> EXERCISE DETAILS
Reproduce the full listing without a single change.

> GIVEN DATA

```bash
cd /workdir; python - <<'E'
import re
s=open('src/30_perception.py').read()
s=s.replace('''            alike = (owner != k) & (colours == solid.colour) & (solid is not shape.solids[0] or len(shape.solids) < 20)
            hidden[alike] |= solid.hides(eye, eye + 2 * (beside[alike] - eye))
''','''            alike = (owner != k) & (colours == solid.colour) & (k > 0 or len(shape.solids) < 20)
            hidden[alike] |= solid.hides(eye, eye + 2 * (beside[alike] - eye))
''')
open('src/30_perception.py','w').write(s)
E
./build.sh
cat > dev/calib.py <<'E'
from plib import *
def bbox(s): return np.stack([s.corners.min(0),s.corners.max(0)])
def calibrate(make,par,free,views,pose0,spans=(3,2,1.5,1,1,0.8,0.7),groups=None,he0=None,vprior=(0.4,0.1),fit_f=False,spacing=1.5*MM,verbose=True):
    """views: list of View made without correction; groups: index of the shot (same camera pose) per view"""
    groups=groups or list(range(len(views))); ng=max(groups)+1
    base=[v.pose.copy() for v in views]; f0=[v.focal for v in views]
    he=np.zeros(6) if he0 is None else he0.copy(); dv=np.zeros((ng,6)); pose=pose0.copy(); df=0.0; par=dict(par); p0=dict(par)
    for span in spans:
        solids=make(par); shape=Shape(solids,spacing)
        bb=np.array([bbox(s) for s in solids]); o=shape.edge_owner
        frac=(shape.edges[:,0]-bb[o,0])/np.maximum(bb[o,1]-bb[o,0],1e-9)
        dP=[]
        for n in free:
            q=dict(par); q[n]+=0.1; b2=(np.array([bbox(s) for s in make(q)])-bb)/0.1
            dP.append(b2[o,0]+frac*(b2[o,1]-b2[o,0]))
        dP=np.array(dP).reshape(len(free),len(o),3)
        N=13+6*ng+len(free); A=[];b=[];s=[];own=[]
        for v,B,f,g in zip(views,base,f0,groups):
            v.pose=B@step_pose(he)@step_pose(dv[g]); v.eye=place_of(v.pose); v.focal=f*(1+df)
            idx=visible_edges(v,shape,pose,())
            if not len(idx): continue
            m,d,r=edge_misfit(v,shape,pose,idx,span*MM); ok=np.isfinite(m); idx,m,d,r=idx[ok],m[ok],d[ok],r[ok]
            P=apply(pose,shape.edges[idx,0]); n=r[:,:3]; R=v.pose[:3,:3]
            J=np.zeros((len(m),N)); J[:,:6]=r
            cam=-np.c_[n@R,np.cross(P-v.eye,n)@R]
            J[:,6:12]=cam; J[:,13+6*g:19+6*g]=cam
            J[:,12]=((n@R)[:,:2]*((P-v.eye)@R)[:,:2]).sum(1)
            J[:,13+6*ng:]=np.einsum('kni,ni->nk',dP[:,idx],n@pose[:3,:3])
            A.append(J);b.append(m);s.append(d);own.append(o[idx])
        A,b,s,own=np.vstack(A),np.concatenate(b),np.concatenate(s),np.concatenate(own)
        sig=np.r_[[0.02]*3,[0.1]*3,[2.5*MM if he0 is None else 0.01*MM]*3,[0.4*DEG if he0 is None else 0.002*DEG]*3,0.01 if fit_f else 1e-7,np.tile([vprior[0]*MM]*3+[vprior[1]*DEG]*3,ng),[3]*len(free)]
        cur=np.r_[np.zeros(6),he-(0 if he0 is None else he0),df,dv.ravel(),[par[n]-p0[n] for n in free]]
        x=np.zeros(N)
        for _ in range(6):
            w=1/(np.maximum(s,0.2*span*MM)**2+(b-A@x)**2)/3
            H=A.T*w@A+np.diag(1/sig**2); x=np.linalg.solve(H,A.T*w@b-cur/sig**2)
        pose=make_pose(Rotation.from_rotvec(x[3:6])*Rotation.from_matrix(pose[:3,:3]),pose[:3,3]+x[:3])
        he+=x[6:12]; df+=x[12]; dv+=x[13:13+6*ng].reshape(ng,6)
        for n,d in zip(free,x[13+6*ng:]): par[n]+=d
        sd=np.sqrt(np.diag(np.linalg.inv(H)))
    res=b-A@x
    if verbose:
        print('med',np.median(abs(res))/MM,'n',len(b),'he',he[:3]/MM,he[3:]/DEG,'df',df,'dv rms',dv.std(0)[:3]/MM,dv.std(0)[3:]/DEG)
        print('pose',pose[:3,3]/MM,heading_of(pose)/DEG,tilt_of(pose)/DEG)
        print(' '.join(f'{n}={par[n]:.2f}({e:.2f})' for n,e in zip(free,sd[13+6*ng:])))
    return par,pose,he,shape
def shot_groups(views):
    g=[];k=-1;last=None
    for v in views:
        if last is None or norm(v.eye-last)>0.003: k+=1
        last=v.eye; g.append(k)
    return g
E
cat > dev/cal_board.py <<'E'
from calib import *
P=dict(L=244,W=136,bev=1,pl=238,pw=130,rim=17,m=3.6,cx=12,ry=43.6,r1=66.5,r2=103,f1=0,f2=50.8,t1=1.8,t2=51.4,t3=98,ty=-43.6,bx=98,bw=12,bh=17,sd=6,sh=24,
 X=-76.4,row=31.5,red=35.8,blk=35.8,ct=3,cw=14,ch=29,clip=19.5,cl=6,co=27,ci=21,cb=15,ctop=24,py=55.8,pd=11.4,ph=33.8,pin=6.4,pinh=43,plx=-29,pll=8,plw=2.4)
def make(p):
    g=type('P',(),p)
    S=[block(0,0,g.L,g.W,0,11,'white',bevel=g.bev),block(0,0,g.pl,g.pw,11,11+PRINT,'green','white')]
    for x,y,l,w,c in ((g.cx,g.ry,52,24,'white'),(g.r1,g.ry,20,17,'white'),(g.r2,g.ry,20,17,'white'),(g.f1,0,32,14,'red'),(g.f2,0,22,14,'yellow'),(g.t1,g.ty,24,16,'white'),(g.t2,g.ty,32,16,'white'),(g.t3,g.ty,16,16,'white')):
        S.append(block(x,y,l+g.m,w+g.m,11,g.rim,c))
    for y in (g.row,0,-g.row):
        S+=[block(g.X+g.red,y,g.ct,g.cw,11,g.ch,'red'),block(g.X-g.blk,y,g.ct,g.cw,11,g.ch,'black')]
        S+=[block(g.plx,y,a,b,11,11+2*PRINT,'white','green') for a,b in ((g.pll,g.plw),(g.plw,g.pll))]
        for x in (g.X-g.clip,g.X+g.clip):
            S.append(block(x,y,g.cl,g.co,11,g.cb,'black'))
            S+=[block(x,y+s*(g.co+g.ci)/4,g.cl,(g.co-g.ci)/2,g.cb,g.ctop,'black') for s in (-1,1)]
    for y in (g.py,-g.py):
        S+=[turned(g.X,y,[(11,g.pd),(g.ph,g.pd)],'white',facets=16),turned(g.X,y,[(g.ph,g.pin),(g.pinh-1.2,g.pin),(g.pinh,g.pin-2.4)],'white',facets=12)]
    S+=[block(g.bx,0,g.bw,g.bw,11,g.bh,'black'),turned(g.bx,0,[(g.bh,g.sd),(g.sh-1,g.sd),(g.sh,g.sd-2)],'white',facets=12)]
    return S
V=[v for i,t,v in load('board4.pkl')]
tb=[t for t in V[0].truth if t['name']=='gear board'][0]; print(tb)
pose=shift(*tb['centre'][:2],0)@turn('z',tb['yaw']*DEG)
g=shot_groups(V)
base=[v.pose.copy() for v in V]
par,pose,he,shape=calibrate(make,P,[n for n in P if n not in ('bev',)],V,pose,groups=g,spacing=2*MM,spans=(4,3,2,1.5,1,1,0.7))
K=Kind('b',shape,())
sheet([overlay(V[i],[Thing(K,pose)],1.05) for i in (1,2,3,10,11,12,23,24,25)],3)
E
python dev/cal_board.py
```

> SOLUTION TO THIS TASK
```bash
cd /workdir; python - <<'E'
import re
s=open('src/30_perception.py').read()
s=s.replace('''            alike = (owner != k) & (colours == solid.colour) & (solid is not shape.solids[0] or len(shape.solids) < 20)
            hidden[alike] |= solid.hides(eye, eye + 2 * (beside[alike] - eye))
''','''            alike = (owner != k) & (colours == solid.colour) & (k > 0 or len(shape.solids) < 20)
            hidden[alike] |= solid.hides(eye, eye + 2 * (beside[alike] - eye))
''')
open('src/30_perception.py','w').write(s)
E
./build.sh
cat > dev/calib.py <<'E'
from plib import *
def bbox(s): return np.stack([s.corners.min(0),s.corners.max(0)])
def calibrate(make,par,free,views,pose0,spans=(3,2,1.5,1,1,0.8,0.7),groups=None,he0=None,vprior=(0.4,0.1),fit_f=False,spacing=1.5*MM,verbose=True):
    """views: list of View made without correction; groups: index of the shot (same camera pose) per view"""
    groups=groups or list(range(len(views))); ng=max(groups)+1
    base=[v.pose.copy() for v in views]; f0=[v.focal for v in views]
    he=np.zeros(6) if he0 is None else he0.copy(); dv=np.zeros((ng,6)); pose=pose0.copy(); df=0.0; par=dict(par); p0=dict(par)
    for span in spans:
        solids=make(par); shape=Shape(solids,spacing)
        bb=np.array([bbox(s) for s in solids]); o=shape.edge_owner
        frac=(shape.edges[:,0]-bb[o,0])/np.maximum(bb[o,1]-bb[o,0],1e-9)
        dP=[]
        for n in free:
            q=dict(par); q[n]+=0.1; b2=(np.array([bbox(s) for s in make(q)])-bb)/0.1
            dP.append(b2[o,0]+frac*(b2[o,1]-b2[o,0]))
        dP=np.array(dP).reshape(len(free),len(o),3)
        N=13+6*ng+len(free); A=[];b=[];s=[];own=[]
        for v,B,f,g in zip(views,base,f0,groups):
            v.pose=B@step_pose(he)@step_pose(dv[g]); v.eye=place_of(v.pose); v.focal=f*(1+df)
            idx=visible_edges(v,shape,pose,())
            if not len(idx): continue
            m,d,r=edge_misfit(v,shape,pose,idx,span*MM); ok=np.isfinite(m); idx,m,d,r=idx[ok],m[ok],d[ok],r[ok]
            P=apply(pose,shape.edges[idx,0]); n=r[:,:3]; R=v.pose[:3,:3]
            J=np.zeros((len(m),N)); J[:,:6]=r
            cam=-np.c_[n@R,np.cross(P-v.eye,n)@R]
            J[:,6:12]=cam; J[:,13+6*g:19+6*g]=cam
            J[:,12]=((n@R)[:,:2]*((P-v.eye)@R)[:,:2]).sum(1)
            J[:,13+6*ng:]=np.einsum('kni,ni->nk',dP[:,idx],n@pose[:3,:3])
            A.append(J);b.append(m);s.append(d);own.append(o[idx])
        A,b,s,own=np.vstack(A),np.concatenate(b),np.concatenate(s),np.concatenate(own)
        sig=np.r_[[0.02]*3,[0.1]*3,[2.5*MM if he0 is None else 0.01*MM]*3,[0.4*DEG if he0 is None else 0.002*DEG]*3,0.01 if fit_f else 1e-7,np.tile([vprior[0]*MM]*3+[vprior[1]*DEG]*3,ng),[3]*len(free)]
        cur=np.r_[np.zeros(6),he-(0 if he0 is None else he0),df,dv.ravel(),[par[n]-p0[n] for n in free]]
        x=np.zeros(N)
        for _ in range(6):
            w=1/(np.maximum(s,0.2*span*MM)**2+(b-A@x)**2)/3
            H=A.T*w@A+np.diag(1/sig**2); x=np.linalg.solve(H,A.T*w@b-cur/sig**2)
        pose=make_pose(Rotation.from_rotvec(x[3:6])*Rotation.from_matrix(pose[:3,:3]),pose[:3,3]+x[:3])
        he+=x[6:12]; df+=x[12]; dv+=x[13:13+6*ng].reshape(ng,6)
        for n,d in zip(free,x[13+6*ng:]): par[n]+=d
        sd=np.sqrt(np.diag(np.linalg.inv(H)))
    res=b-A@x
    if verbose:
        print('med',np.median(abs(res))/MM,'n',len(b),'he',he[:3]/MM,he[3:]/DEG,'df',df,'dv rms',dv.std(0)[:3]/MM,dv.std(0)[3:]/DEG)
        print('pose',pose[:3,3]/MM,heading_of(pose)/DEG,tilt_of(pose)/DEG)
        print(' '.join(f'{n}={par[n]:.2f}({e:.2f})' for n,e in zip(free,sd[13+6*ng:])))
    return par,pose,he,shape
def shot_groups(views):
    g=[];k=-1;last=None
    for v in views:
        if last is None or norm(v.eye-last)>0.003: k+=1
        last=v.eye; g.append(k)
    return g
E
cat > dev/cal_board.py <<'E'
from calib import *
P=dict(L=244,W=136,bev=1,pl=238,pw=130,rim=17,m=3.6,cx=12,ry=43.6,r1=66.5,r2=103,f1=0,f2=50.8,t1=1.8,t2=51.4,t3=98,ty=-43.6,bx=98,bw=12,bh=17,sd=6,sh=24,
 X=-76.4,row=31.5,red=35.8,blk=35.8,ct=3,cw=14,ch=29,clip=19.5,cl=6,co=27,ci=21,cb=15,ctop=24,py=55.8,pd=11.4,ph=33.8,pin=6.4,pinh=43,plx=-29,pll=8,plw=2.4)
def make(p):
    g=type('P',(),p)
    S=[block(0,0,g.L,g.W,0,11,'white',bevel=g.bev),block(0,0,g.pl,g.pw,11,11+PRINT,'green','white')]
    for x,y,l,w,c in ((g.cx,g.ry,52,24,'white'),(g.r1,g.ry,20,17,'white'),(g.r2,g.ry,20,17,'white'),(g.f1,0,32,14,'red'),(g.f2,0,22,14,'yellow'),(g.t1,g.ty,24,16,'white'),(g.t2,g.ty,32,16,'white'),(g.t3,g.ty,16,16,'white')):
        S.append(block(x,y,l+g.m,w+g.m,11,g.rim,c))
    for y in (g.row,0,-g.row):
        S+=[block(g.X+g.red,y,g.ct,g.cw,11,g.ch,'red'),block(g.X-g.blk,y,g.ct,g.cw,11,g.ch,'black')]
        S+=[block(g.plx,y,a,b,11,11+2*PRINT,'white','green') for a,b in ((g.pll,g.plw),(g.plw,g.pll))]
        for x in (g.X-g.clip,g.X+g.clip):
            S.append(block(x,y,g.cl,g.co,11,g.cb,'black'))
            S+=[block(x,y+s*(g.co+g.ci)/4,g.cl,(g.co-g.ci)/2,g.cb,g.ctop,'black') for s in (-1,1)]
    for y in (g.py,-g.py):
        S+=[turned(g.X,y,[(11,g.pd),(g.ph,g.pd)],'white',facets=16),turned(g.X,y,[(g.ph,g.pin),(g.pinh-1.2,g.pin),(g.pinh,g.pin-2.4)],'white',facets=12)]
    S+=[block(g.bx,0,g.bw,g.bw,11,g.bh,'black'),turned(g.bx,0,[(g.bh,g.sd),(g.sh-1,g.sd),(g.sh,g.sd-2)],'white',facets=12)]
    return S
V=[v for i,t,v in load('board4.pkl')]
tb=[t for t in V[0].truth if t['name']=='gear board'][0]; print(tb)
pose=shift(*tb['centre'][:2],0)@turn('z',tb['yaw']*DEG)
g=shot_groups(V)
base=[v.pose.copy() for v in V]
par,pose,he,shape=calibrate(make,P,[n for n in P if n not in ('bev',)],V,pose,groups=g,spacing=2*MM,spans=(4,3,2,1.5,1,1,0.7))
K=Kind('b',shape,())
sheet([overlay(V[i],[Thing(K,pose)],1.05) for i in (1,2,3,10,11,12,23,24,25)],3)
E
python dev/cal_board.py
```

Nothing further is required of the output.